Columbia SC Home Buying Tips
Recent events in the housing market have many people questioning if home ownership is still something to aim for. Even as the nation continues to recover from the economic downturn, the benefits of purchasing a home of your own remain as strong as ever.
1. Good Investment
Renters receive no return on what they pay out in monthly rent – it’s virtually money out the window. Even though renters are paying for living space, committing to a home purchase and monthly mortgage creates much more potential for a return on the investment. As you pay your mortgage each month, you are building equity and increasing your net worth. Equity is the value of the property that you own or what you have paid off each month. A home’s equity is also combined with the amount of appreciation, or amount your home has increased in value over time.
Building up your home’s equity also opens the door to mortgage refinancing and home equity loans.
Homeowners then have more financial flexibility towards financing large expenses such as remodeling, college tuition or debt consolidation.
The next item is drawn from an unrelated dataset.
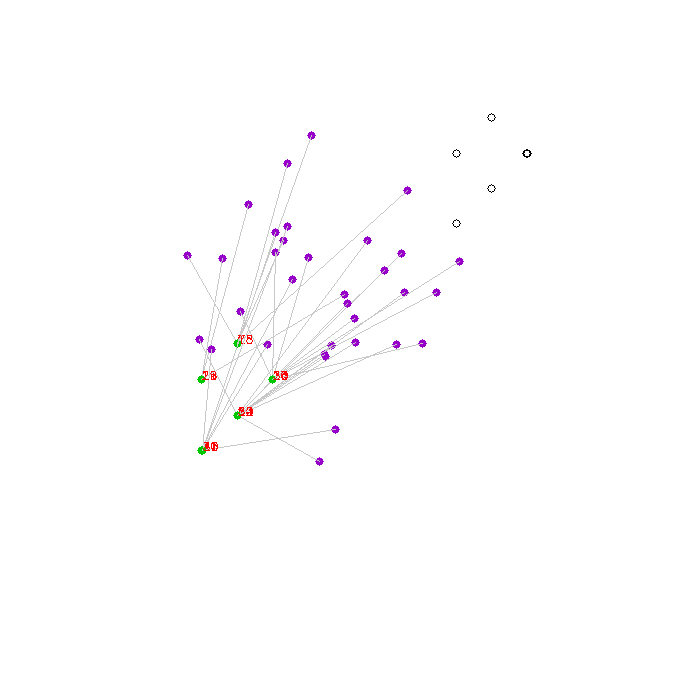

Of course it’s always possible that the value of your property will go down and not up, as many homeowners throughout the country have experienced over the past few years. Still, if you look at the value of real estate over the long term it has gone up over time. Like any investment buying a home involves risk – research the real estate market in your area to help you make a decision that feels right for you.
2. Tax Benefits
As you diligently pay your monthly mortgage, your tax advantage increases over the years. When you are paying for your own home you have the ability make a deduction on your federal income tax return for what you have paid towards the interest on the mortgage and property taxes. Some states also make allowances for additional deductions. It pays to check with your accountant or tax advisor in regard to your allowable state deductions.
3. Financial Control
Paying for a home of your own prevents you from being subjected to surprise rent increases, especially if you have chosen a fixed rate mortgage. It also removes the stress of lease renewal. For many, becoming a homeowner is a solution for beating the high cost of retirement. It is entirely possible to pay off your home and live out your retirement years rent-free! Of course, as long as you own the home you will be responsible for the property taxes and insurance costs.
4. Freedom
Let’s face it, renting is fine for many, however, there usually comes a time when you want to call the shots and be in control of your personal space. Most rental situations dictate everything from paint colors to pets to window treatments. Forget about remodeling or making home improvements, and why would you want to invest time and money in to a place that is not even yours? As a homeowner you can also resolve issues on your own, such as home repair and maintenance. Owning a home of your own allows for personal expression and control.
5. Pride of Ownership
There is a great deal of satisfaction that comes from buying a house. It is an experience that provides independence and privacy. Because it is typically the largest single investment that most of us will ever make, it remains an achievement to be proud of.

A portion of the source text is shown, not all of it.